I capitoli sono scanditi da date, spesso un anno,
talora un preciso giorno, qualche volta un gruppo di secoli. Si pensi al
saggio 150 a.C. Dall’Italia alla Groenlandia (Elio Lo Cascio). I
carotaggi effettuati nei ghiacciai della Groenlandia rivelano che
l’inquinamento atmosferico generato dalla produzione di rame e argento
giunge al massimo, prima della rivoluzione industriale, tra i secoli II
a.C. e il II d.C. Una straordinaria conferma della potenza dell’economia
romana e del primato della Penisola in quell’epoca.
MA LA POTENZA
ha i suoi lati oscuri e mostra la multiforme umanità che ha contribuito
a costruirla. La rivolta di Spartaco, che con 70mila uomini infligge
non poche sconfitte all’esercito romano, rivela la natura multietnica
del proletariato dell’epoca: «Schiavi-merce portati da ogni angolo del
Mediterraneo. Uomini soprattutto, ma anche donne e bambini acquistati
sui mercati orientali», oppure prigionieri di guerra trascinati a Roma
come bottino (Orietta Rossini).
Il carattere internazionale della
storia della Penisola non è meno rilevante quando, nel medioevo, la
potenza sovranazionale dell’Impero vive solo nell’immaginario dell’epoca
e l’Italia non è neppure uno stato-nazione.
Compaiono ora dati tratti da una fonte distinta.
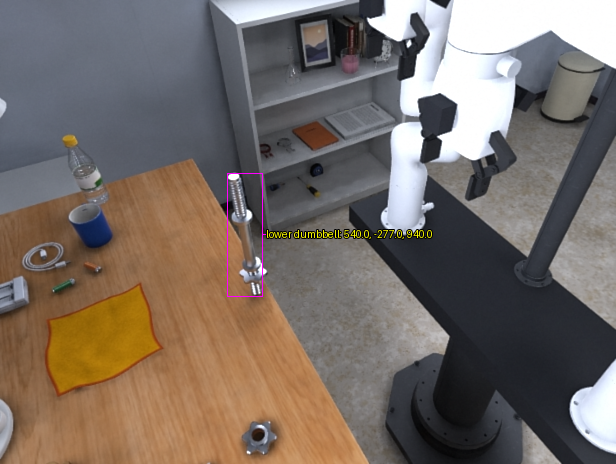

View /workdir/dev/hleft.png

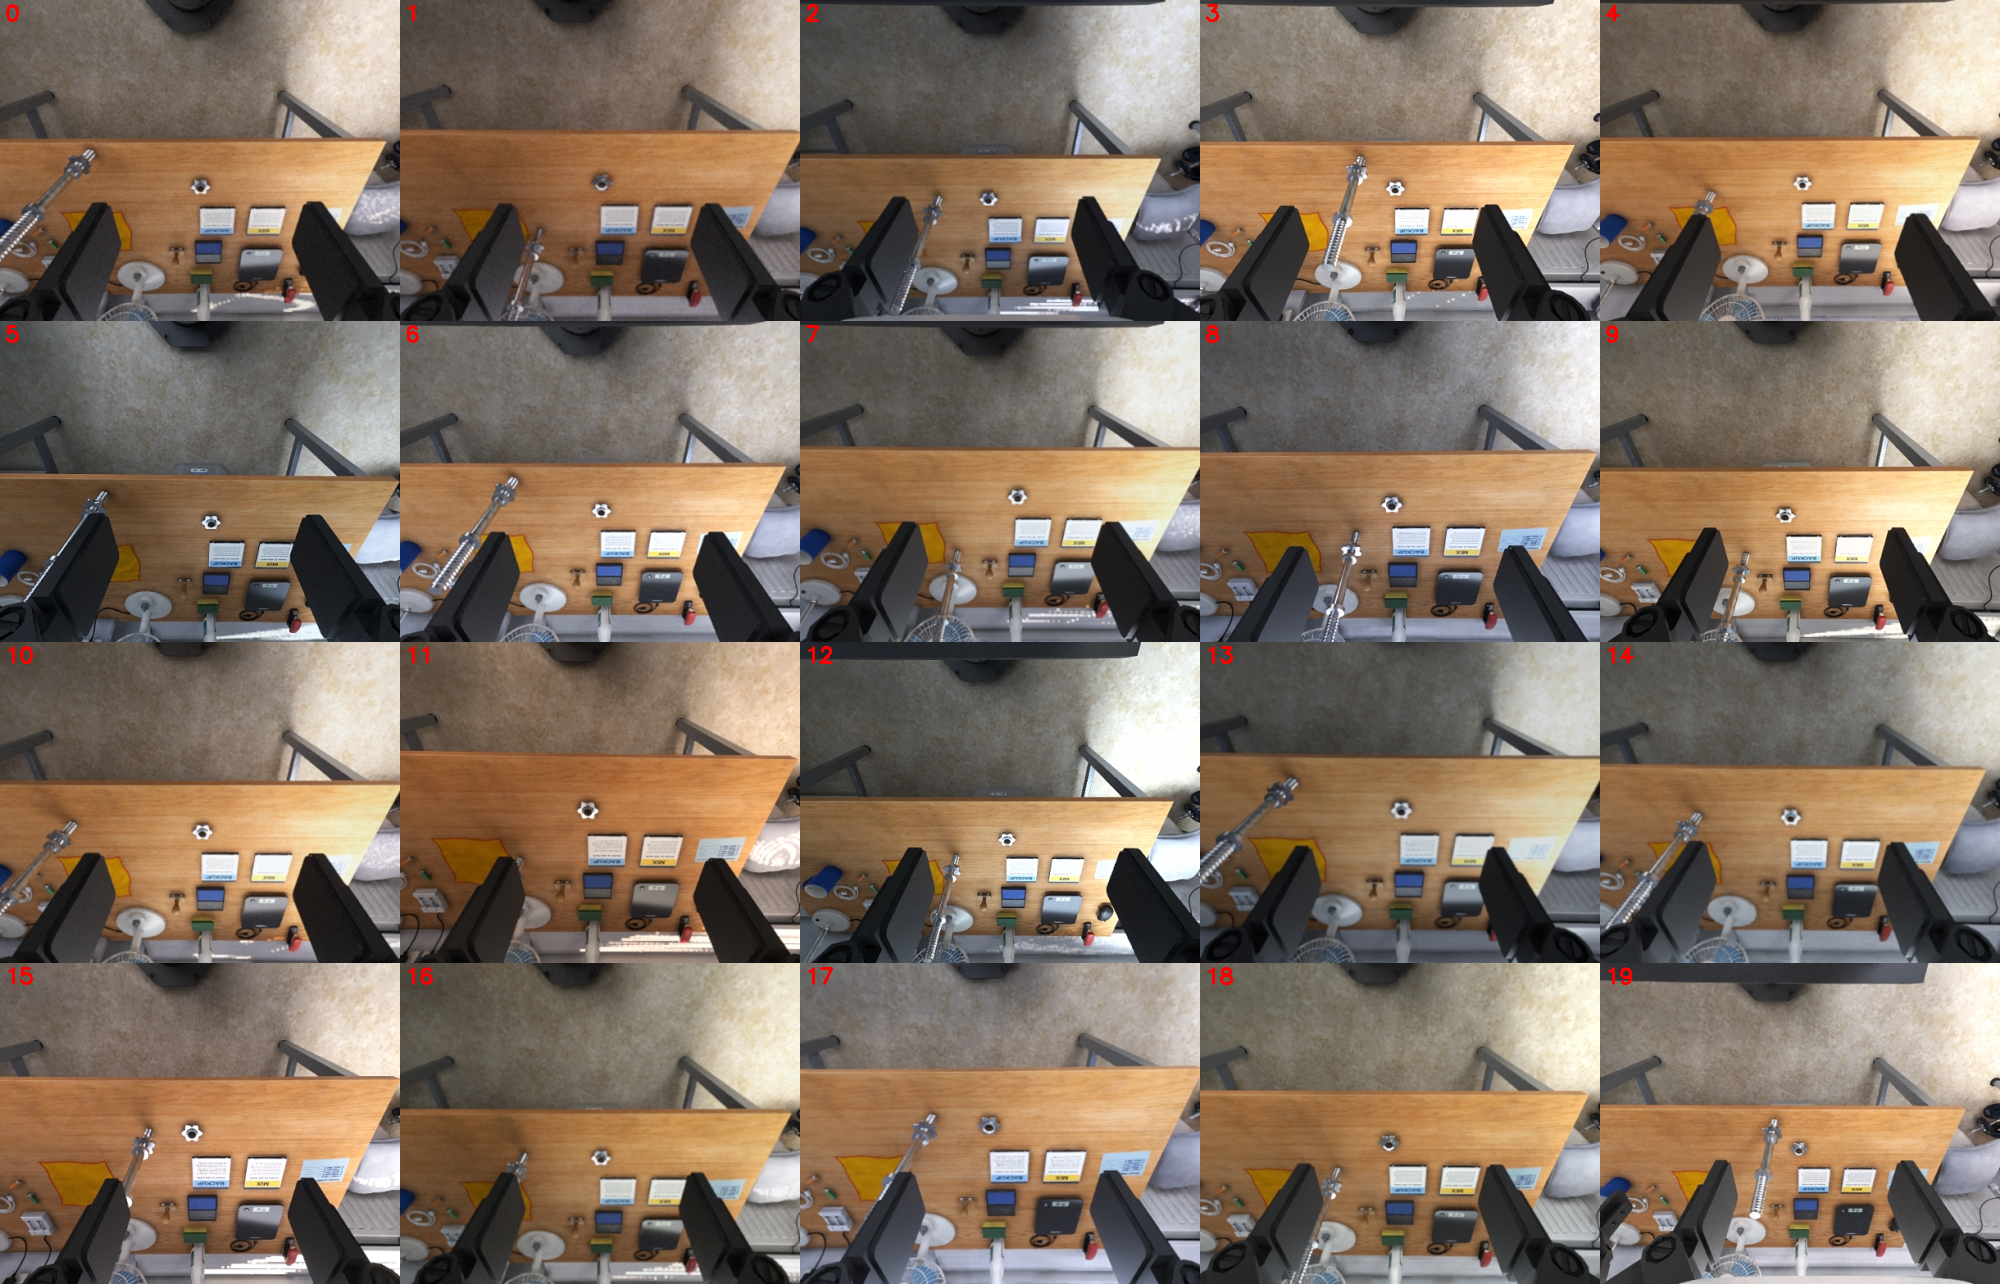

Ma le sue città sono già
terminali dell’economia-mondo.
Nel saggio 1088 Una comunità
sovranazionale basata sulla conoscenza (Annick Peters-Custot) l’autrice
mostra come l’Università di Bologna – che ha avuto più seguito e fortuna
della scuola medica salernitana – diventi, a partire da quell’anno, uno
straordinario centro di attrazione mondiale dei giovani dell’epoca,
ansiosi di conoscenza e di manifestare il libero pensiero. Un’altra
città, Firenze, che nel 1252 avvia la coniazione del fiorino d’oro –
dopo un millennio che l’oro era scomparso dalla monetazione – ne fa «il
dollaro della crescita medievale», destinato a governare il commercio
internazionale. Mentre, nello stesso anno, viene coniato a Genova il
«genovino d’oro», Firenze e la Penisola vengono acquistando «una
posizione di primo piano nell’economia europea» (Franco Franceschi).
ANCHE
IN ETÀ MODERNA e contemporanea, tra primati e fallimenti, il profilo
della nostra storia appare inscindibilmente legato a quella di altri
popoli e di altri spazi nazionali e continentali: per commercio,
migrazioni, guerre e avventure coloniali, influenze culturali (arte e
cibo soprattutto) e perfino sport. C’è un 1982 Italia-Germania 3 a 1
(Fabien Archambault) a indicare la popolarità identitaria guadagnata dal
calcio in Italia e il nuovo prestigio mondiale acquisito in questo
sport. Felice poi la chiusa del libro con la tragedia dell’affondamento
del peschereccio di migranti, africani e asiatici, di fronte a Lampedusa
il 18 aprile 2015 (Ignazio Masulli).
Una vicenda che ci ricorda
come le Penisola continui a essere terra d’incrocio dei destini di vari
popoli e come il nostro abbia concorso, e concorra, nel bene e nel male,
alla storia degli altri, per farne una vicenda plurale comune.